Para assegurar que os patrões aceitassem aumentar o Salário Mínimo Nacional (SMN) de 530 para 557 euros mensais no próximo ano, o Governo decidiu alargar o desconto da Taxa Social Única (TSU) dos actuais 0,75 pontos percentuais (p.p.) para 1,25 p.p. Numa fase anterior das negociações, a ideia era subir o desconto, mas para um ponto percentual.

Aplicando a redução da TSU com base nos mesmos critérios deste ano, a medida garantirá 18,7% da subida. Ou seja, do encargo de 37,4 euros que uma empresa terá ao aumentar um trabalhador para 557 euros, há sete que serão assegurados por via da redução das contribuições.

Associar à subida da remuneração mínima um desconto na TSU tem sido uma medida recorrente, seguida por vários governos, para compensar as empresas pelos encargos com o aumento do salário mínimo. A opção não é consensual porque, entre outras razões, coloca o Orçamento do Estado e/ou a Segurança Social a financiar parte desse aumento.

Ainda esta quinta-feira, no debate quinzenal que ocorreu na Assembleia da República, a deputada do PEV, Heloísa Apolónia, acusou o Governo de estar a violar o acordo que assinou com este partido (que apoia o executivo socialista ao lado do PCP e do BE) em Novembro do ano passado. "Na nossa posição conjunta, assumimos um compromisso de que não haveria qualquer redução da TSU [para os empregadores]”, afirmou a deputada, sublinhando que a medida não é "um mecanismo de criação de emprego" mas sim "um mecanismo para financiar os patrões”.

Do lado dos defensores da medida, o argumento é o de que a Segurança Social fica sempre a ganhar com o aumento do salário mínimo, porque os descontos aumentam.

O âmbito de aplicação da baixa da TSU também tem gerado interpretações diferentes.
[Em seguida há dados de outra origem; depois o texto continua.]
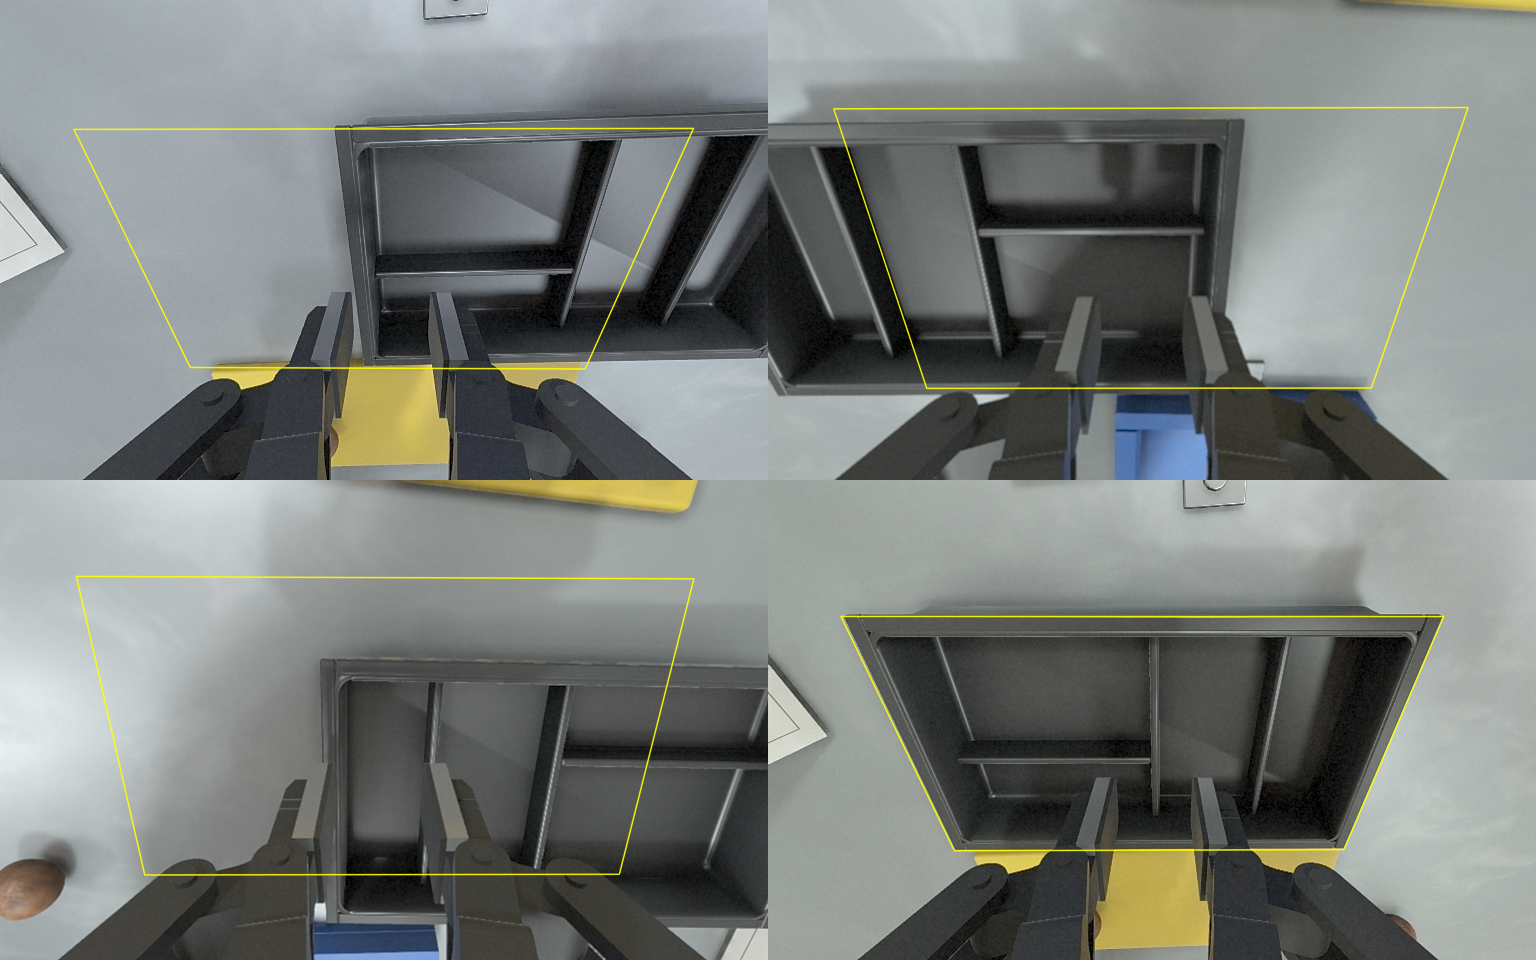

A descida de 23,75% para 23% que actualmente está em vigor abrange os trabalhadores com contrato a tempo completo ou a tempo parcial com data anterior a 1 de Janeiro de 2016 e que a 31 de Dezembro de 2015 tinham uma retribuição base mensal de valor compreendido entre os 505 euros e os 530 euros. Assim, os trabalhadores contratados após 1 de Janeiro não estão incluídos na medida.

O Ministério do Trabalho tem entendido que o apoio só abrange as empresas com trabalhadores a receber efectivamente 530 euros, excluindo as situações de trabalhadores que ao SMN somam horas extraordinárias ou subsídios de turno, o que faz com que o salário que levam para casa seja superior. Já os patrões defendem que a TSU reduzida deve ser aplicada a todos os trabalhadores que têm uma remuneração base equivalente ao salário mínimo, independentemente dos suplementos que recebem.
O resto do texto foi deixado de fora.